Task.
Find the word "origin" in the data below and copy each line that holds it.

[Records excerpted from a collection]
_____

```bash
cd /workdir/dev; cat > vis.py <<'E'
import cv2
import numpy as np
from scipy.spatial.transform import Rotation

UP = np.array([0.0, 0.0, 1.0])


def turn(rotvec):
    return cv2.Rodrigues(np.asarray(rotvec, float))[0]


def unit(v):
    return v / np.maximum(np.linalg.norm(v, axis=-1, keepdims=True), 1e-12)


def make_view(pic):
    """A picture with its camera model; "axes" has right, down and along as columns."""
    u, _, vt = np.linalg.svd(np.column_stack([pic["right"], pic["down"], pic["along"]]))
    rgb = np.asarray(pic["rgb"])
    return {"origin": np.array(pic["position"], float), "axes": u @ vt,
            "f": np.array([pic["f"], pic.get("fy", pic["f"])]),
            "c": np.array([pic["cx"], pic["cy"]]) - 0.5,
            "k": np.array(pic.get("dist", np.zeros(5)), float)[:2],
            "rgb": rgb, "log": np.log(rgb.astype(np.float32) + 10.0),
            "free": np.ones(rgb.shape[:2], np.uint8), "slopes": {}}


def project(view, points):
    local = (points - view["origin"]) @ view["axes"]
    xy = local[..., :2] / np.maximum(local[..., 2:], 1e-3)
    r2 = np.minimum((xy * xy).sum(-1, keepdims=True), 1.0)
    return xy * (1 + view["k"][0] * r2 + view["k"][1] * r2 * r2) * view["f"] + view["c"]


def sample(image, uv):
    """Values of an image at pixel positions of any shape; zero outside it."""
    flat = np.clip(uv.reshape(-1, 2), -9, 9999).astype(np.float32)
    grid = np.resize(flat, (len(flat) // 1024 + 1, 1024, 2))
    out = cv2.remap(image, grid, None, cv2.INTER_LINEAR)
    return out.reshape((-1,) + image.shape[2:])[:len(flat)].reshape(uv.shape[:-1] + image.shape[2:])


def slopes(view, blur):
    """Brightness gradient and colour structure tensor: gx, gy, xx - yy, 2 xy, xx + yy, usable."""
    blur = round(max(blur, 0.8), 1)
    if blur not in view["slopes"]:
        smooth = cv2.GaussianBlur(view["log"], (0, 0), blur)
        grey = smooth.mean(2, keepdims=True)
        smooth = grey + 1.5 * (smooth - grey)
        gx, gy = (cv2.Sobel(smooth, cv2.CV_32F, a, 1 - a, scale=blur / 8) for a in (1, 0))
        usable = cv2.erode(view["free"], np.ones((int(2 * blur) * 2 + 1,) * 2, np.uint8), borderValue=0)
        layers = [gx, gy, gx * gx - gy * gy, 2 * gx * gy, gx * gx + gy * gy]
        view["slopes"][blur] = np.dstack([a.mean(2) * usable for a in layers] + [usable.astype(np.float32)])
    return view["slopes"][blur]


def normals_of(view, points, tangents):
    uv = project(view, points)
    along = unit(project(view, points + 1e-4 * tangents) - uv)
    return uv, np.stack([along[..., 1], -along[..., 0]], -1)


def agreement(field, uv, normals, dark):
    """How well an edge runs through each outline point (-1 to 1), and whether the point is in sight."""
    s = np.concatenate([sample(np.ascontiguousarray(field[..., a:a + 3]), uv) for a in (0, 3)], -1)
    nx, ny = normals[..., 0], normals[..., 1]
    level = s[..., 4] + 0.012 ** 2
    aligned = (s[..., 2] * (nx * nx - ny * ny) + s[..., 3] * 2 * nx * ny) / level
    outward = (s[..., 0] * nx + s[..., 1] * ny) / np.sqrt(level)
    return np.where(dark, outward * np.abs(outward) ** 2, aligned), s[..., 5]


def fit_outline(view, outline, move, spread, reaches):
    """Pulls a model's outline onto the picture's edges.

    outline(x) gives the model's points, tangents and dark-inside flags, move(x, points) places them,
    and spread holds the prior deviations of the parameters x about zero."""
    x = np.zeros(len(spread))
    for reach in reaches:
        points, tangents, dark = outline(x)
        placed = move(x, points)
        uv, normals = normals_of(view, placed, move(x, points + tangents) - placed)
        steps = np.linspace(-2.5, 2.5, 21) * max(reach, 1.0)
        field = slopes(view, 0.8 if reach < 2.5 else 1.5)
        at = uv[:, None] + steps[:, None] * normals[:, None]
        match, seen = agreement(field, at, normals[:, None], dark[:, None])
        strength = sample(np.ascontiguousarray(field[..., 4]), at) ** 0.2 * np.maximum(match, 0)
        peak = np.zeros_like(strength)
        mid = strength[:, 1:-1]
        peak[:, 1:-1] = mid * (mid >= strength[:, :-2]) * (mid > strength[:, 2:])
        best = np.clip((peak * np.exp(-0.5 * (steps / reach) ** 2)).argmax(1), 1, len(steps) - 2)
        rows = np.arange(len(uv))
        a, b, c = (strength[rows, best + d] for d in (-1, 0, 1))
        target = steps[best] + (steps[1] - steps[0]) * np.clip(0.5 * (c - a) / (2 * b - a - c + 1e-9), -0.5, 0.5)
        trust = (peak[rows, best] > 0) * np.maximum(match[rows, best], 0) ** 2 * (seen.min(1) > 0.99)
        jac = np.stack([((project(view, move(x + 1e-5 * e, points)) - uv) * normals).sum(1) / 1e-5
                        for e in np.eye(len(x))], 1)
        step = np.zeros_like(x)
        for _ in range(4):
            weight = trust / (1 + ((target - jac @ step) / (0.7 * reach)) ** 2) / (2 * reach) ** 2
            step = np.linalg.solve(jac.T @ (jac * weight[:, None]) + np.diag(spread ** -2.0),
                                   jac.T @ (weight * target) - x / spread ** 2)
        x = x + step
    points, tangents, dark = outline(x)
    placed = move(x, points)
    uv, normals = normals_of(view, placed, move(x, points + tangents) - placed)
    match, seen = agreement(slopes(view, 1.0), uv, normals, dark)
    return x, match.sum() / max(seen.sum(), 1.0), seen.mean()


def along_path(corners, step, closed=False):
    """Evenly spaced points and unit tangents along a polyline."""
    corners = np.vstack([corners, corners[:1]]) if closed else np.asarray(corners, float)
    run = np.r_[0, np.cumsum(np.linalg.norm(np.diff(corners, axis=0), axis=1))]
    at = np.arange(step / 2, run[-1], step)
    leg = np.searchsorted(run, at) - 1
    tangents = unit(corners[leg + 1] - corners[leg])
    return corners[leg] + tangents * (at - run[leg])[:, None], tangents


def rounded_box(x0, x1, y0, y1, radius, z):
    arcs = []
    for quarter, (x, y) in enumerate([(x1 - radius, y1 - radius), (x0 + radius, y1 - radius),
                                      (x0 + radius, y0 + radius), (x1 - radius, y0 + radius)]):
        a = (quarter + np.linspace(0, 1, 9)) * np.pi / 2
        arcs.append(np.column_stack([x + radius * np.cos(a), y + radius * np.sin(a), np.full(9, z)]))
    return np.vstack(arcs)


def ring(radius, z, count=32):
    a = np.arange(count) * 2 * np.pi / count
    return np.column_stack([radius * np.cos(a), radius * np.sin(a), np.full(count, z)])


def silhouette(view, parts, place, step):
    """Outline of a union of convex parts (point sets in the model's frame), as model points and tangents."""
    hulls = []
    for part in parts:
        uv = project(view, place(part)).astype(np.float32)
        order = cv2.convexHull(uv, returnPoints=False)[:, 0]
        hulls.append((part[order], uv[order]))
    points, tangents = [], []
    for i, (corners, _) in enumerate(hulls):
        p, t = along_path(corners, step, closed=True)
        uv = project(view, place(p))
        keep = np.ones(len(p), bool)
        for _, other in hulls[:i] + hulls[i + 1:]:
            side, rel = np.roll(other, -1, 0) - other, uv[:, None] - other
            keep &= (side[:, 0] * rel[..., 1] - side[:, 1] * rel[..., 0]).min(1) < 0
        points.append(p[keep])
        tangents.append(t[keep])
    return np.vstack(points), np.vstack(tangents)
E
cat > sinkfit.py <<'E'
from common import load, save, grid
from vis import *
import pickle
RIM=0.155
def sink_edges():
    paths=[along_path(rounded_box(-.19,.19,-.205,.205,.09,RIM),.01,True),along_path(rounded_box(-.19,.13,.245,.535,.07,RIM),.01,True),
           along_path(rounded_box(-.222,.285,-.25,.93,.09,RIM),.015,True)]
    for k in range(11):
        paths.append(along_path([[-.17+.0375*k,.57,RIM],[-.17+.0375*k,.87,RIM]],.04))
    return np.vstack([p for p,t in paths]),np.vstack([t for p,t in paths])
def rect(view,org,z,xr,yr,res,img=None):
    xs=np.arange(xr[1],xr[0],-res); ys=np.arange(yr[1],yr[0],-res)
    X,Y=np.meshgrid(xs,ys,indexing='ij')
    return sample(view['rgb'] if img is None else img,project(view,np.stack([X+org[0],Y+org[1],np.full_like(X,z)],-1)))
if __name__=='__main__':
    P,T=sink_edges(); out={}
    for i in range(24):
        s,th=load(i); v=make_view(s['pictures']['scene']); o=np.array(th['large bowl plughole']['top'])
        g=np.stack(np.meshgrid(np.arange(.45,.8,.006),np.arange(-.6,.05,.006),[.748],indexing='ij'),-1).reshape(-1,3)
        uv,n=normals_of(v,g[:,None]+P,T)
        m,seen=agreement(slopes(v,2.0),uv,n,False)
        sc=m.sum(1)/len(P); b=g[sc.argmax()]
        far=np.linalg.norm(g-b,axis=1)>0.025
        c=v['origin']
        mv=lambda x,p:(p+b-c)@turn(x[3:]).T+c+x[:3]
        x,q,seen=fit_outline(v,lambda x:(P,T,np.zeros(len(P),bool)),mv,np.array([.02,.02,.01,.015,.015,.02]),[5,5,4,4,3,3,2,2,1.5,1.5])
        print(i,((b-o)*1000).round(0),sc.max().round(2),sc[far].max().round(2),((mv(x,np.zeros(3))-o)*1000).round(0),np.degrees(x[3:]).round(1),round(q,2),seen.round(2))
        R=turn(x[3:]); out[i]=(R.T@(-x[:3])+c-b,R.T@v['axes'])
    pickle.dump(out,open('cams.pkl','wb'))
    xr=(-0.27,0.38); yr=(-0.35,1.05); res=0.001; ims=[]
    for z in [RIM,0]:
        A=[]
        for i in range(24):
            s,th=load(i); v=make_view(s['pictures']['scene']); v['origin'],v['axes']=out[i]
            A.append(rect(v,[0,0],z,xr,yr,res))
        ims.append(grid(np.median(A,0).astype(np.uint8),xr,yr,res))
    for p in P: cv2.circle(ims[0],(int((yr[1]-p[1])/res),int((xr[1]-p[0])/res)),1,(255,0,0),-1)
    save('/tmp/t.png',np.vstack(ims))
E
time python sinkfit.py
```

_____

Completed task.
    return {"origin": np.array(pic["position"], float), "axes": u @ vt,
    local = (points - view["origin"]) @ view["axes"]
        c=v['origin']
            s,th=load(i); v=make_view(s['pictures']['scene']); v['origin'],v['axes']=out[i]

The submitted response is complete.